CenturyLink is in the Hot Seat
An outage at CenturyLink (CTL) has drawn attention to the service provider’s security infrastructure — and raised questions about Internet routing using Border Gateway Protocol (BGP) overall.
CenturyLink, which provides internet and managed services based on software-defined wide-area networking (SD-WAN) acknowledged that on Sunday, August 30, a router issue caused an outage at one of its data centers in Ontario.
In a disturbing cascade of outages, peered routers attached to CenturyLink’s infrastructure went haywire. AWS, Cloudflare, Twitter, Hulu, Microsoft Xbox, Reddit, OpenDNS, and others, along with a range of interdependent e-commerce sites worldwide, took performance hits. Various sources say that 3% to 5% of global Web traffic was affected.
How CenturyLink Routers Misfired
The error at CenturyLink was traced to a faulty configuration involving Border Gateway Protocol (BGP) flow specification (flowspec), a feature used to reroute traffic among peer routers on the Internet in order to mitigate distributed denial of service (DDoS) attacks and other security woes.

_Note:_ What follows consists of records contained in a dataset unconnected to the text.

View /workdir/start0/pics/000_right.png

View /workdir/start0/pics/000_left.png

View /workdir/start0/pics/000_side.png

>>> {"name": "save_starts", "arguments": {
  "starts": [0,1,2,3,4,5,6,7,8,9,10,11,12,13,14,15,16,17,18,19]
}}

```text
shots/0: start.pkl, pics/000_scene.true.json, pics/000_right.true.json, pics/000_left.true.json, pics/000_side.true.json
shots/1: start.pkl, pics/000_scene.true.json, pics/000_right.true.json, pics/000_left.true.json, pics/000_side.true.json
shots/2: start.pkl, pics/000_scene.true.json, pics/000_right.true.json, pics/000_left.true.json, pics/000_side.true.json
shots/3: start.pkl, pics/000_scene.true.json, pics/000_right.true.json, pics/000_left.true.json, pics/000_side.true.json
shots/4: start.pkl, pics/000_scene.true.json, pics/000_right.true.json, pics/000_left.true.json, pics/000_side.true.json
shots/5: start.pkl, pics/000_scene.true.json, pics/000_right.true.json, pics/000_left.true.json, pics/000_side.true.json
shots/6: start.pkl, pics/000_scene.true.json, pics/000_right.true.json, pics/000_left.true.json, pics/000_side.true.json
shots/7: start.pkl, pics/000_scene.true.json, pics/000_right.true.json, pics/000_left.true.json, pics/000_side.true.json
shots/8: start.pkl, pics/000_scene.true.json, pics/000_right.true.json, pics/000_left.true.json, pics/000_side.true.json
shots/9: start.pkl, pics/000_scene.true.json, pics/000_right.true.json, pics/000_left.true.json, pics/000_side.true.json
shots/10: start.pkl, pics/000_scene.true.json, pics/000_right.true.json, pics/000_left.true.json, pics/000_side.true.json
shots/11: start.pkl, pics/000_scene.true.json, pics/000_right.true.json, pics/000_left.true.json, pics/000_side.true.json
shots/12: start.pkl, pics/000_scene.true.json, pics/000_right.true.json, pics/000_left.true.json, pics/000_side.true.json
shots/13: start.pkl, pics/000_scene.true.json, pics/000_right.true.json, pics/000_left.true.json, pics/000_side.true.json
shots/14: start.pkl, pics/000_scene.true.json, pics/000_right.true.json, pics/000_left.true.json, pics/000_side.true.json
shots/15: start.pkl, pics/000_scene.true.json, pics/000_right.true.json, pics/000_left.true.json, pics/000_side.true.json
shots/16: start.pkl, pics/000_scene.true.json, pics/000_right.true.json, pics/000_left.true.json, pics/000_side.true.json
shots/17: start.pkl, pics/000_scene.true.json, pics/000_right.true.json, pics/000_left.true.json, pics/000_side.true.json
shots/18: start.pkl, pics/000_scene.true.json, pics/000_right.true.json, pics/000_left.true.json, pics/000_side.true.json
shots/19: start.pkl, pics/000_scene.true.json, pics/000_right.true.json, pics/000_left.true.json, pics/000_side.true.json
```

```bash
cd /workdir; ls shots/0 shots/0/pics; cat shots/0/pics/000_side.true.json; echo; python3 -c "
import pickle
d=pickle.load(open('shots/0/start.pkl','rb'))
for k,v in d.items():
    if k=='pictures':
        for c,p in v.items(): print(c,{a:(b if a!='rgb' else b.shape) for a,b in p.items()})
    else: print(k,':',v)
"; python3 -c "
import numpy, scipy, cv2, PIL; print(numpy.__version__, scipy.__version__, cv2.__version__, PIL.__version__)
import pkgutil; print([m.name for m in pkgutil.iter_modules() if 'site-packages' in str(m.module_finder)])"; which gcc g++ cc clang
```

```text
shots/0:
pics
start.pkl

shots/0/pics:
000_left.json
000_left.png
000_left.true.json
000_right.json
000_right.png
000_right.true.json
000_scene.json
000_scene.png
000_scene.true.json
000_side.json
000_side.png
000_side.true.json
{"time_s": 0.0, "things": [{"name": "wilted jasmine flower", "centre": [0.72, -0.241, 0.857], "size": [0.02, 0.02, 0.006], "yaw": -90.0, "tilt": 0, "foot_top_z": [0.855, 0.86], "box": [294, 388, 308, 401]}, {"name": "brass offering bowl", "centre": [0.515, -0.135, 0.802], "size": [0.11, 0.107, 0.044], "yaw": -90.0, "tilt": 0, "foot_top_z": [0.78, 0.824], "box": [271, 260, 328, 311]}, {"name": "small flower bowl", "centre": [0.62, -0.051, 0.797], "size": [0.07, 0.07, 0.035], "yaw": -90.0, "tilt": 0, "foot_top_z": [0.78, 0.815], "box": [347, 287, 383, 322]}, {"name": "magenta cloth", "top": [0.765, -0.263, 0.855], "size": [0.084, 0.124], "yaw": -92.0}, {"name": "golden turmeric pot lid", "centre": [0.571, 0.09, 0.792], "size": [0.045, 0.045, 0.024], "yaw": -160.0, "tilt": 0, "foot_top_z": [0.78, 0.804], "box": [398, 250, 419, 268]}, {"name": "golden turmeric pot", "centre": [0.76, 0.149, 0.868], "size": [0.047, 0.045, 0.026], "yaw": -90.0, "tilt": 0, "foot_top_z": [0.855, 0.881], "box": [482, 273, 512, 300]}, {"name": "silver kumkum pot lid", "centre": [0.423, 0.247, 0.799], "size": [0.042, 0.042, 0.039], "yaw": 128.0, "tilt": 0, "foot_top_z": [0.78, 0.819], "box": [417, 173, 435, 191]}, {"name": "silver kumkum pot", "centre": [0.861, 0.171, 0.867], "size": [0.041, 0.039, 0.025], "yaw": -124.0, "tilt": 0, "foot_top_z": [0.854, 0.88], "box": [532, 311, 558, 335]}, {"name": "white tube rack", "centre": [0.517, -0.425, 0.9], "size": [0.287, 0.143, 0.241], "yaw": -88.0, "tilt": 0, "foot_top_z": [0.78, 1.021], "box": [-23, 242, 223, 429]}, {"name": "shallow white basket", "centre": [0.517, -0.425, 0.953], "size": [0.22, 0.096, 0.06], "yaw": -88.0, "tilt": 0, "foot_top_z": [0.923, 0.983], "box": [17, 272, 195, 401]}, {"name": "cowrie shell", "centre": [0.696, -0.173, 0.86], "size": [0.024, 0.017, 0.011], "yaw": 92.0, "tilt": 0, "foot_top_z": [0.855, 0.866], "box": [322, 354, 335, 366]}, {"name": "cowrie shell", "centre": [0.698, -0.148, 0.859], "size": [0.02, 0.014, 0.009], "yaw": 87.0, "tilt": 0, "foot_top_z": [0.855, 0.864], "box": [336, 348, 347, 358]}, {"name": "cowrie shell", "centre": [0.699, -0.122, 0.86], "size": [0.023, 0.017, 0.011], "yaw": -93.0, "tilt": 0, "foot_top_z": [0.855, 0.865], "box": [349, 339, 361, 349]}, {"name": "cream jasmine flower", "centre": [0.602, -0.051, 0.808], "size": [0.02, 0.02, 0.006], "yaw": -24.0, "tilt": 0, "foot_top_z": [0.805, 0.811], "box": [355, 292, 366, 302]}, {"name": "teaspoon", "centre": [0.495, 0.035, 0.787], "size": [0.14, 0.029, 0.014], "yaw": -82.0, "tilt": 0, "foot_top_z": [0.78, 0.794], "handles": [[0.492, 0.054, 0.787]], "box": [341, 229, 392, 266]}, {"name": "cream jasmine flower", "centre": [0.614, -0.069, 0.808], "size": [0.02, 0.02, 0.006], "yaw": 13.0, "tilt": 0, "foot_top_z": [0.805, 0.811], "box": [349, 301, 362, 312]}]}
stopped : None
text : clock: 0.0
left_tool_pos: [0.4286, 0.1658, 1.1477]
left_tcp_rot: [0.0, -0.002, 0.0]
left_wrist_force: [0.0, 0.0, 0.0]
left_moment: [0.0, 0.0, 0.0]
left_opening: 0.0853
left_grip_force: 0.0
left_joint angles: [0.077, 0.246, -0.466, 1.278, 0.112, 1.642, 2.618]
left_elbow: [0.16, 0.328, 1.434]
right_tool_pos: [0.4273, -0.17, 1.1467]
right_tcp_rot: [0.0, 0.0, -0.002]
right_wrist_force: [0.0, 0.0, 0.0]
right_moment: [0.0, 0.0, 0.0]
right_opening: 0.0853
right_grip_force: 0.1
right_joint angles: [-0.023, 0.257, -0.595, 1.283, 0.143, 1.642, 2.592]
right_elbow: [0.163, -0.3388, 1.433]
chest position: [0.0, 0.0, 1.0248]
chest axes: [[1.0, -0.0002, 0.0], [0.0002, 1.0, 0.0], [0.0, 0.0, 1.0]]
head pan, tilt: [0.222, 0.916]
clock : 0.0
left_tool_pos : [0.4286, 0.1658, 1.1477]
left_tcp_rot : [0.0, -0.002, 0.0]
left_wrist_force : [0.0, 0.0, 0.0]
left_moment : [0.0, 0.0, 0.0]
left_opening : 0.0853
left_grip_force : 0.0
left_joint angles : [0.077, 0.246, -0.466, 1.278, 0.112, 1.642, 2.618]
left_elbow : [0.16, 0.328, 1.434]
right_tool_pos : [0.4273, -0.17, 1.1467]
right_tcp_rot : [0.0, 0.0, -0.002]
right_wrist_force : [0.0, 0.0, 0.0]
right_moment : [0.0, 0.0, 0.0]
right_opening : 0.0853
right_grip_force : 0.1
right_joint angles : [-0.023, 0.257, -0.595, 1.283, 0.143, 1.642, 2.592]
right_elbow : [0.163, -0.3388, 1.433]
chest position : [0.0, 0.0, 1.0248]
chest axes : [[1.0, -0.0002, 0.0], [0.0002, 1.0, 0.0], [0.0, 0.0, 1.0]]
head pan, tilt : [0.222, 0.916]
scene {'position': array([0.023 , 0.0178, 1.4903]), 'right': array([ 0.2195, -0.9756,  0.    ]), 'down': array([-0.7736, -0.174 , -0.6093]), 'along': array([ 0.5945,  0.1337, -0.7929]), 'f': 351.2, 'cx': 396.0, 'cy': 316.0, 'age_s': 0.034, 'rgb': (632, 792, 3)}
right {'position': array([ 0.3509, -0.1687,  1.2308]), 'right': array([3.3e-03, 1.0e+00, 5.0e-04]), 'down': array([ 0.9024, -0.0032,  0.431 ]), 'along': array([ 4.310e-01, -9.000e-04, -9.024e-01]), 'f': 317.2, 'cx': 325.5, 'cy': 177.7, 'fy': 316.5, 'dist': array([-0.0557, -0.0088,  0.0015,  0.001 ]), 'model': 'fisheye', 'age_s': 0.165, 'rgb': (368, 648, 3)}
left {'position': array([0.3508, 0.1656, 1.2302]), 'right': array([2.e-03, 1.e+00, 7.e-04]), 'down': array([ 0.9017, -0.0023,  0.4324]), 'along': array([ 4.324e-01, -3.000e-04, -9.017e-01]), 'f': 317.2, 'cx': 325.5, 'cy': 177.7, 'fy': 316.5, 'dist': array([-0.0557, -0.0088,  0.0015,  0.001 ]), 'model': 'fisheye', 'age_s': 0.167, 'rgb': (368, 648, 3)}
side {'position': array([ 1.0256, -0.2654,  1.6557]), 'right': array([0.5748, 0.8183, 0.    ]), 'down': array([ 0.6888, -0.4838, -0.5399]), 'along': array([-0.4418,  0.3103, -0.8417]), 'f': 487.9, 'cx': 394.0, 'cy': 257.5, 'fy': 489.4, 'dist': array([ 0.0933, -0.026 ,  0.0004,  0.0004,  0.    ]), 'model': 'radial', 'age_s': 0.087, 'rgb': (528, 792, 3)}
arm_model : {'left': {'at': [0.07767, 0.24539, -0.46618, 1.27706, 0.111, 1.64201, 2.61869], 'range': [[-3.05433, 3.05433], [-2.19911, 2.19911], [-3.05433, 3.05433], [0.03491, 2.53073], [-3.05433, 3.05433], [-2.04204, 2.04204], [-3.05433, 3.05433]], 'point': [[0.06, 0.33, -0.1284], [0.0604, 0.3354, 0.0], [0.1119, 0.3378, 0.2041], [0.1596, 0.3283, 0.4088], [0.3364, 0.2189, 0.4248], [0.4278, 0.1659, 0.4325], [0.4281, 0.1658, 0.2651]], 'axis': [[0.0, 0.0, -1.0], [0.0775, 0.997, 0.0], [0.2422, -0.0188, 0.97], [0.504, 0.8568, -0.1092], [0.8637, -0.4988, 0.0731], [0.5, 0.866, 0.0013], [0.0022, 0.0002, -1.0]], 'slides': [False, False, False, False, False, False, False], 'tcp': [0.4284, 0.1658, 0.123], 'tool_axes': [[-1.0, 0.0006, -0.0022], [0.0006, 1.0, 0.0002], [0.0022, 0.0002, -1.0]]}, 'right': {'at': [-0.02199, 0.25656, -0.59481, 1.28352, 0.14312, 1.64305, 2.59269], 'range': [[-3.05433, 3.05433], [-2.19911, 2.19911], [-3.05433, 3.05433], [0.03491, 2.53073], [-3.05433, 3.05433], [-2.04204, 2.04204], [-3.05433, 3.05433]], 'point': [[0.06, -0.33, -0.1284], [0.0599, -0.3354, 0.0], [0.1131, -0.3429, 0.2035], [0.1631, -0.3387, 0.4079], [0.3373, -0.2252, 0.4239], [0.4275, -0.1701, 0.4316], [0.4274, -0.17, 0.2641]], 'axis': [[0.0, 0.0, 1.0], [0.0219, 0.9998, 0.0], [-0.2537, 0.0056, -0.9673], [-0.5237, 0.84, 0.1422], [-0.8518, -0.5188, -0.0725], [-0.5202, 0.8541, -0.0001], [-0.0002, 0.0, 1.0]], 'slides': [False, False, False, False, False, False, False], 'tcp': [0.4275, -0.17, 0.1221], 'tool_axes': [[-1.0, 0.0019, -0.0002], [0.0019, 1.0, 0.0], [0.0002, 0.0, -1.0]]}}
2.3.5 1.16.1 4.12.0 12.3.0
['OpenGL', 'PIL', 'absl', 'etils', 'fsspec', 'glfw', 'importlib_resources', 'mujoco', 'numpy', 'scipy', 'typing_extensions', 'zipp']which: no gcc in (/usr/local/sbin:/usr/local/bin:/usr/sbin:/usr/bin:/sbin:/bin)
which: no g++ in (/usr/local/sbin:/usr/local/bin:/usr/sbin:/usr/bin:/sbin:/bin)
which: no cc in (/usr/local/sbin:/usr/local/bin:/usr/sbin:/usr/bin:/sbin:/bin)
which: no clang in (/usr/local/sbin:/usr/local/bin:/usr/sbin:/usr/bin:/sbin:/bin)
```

One of the entities affected, Web content and security service provider Cloudflare (NET), nabbed flowspec as the culprit early on, and Cloudflare CEO Matthew Prince blogged about the issue shortly after it occurred:
At Cloudflare, early in our history, we used to use Flowspec ourselves to push out firewall rules in order to, for instance, mitigate large network-layer DDoS attacks. We suffered our own Flowspec-induced outage more than 7 years ago. We no longer use Flowspec ourselves, but it remains a common protocol for pushing out network firewall rules.
Outage Raises Issues of IP Routing
Problems with current routing protocols have been the target for a range of software-defined networking (SDN) and security innovations, such as a new network operating system from Arrcus; virtual networking platforms from Alkira and DriveNets; virtual “e-mesh” from Elisity; remote access and cloud security solutions from Zscaler (ZS), as well as many others. As 5G networking brings more attention to the network edge, vendors will be under pressure to provide more solutions for distributed routing.
“The Internet is growing, MPLS is slow, it’s expensive. LTE and wireless is growing,” said Amir Khan, the co-founder and CEO of Alkira, in an interview with Futuriom in July 2020. "[W]e need to create a fabric across multiple types of transport which is ubiquitous and secure and can span anywhere to anywhere without worrying about the underlying transport.”
CenturyLink in Hot Seat
CenturyLink didn’t need the extra scrutiny it drew Sunday. Less than two years ago, another outage drew ire when 911 calls, government sites, ATM withdrawals, and other resources were disrupted for over 24 hours, leading to a federal investigation of CenturyLink.
It doesn’t stop there. Court papers filed Monday, August 31, settled a class action suit with customers (terms undisclosed) for accidentally exposing the personally identifiable information of 2.8 million subscribers.
And here come the shareholders: Today, litigators announced a lawsuit pending against CenturyLink executives for failing their fiduciary duties, in part related to the company’s acquisition of Level 3 Communications in 2017.
Of course, all service providers, and all public companies, must fight litigation regularly. But for companies competing in today’s increasingly complex digital environment, mistakes draw unwanted attention.
In a sense, CenturyLink is serving an awkward but hopefully temporary role as a cybersecurity canary in the coal mine, pointing the way to the pitfalls looming ahead, and the changes needed to avoid them.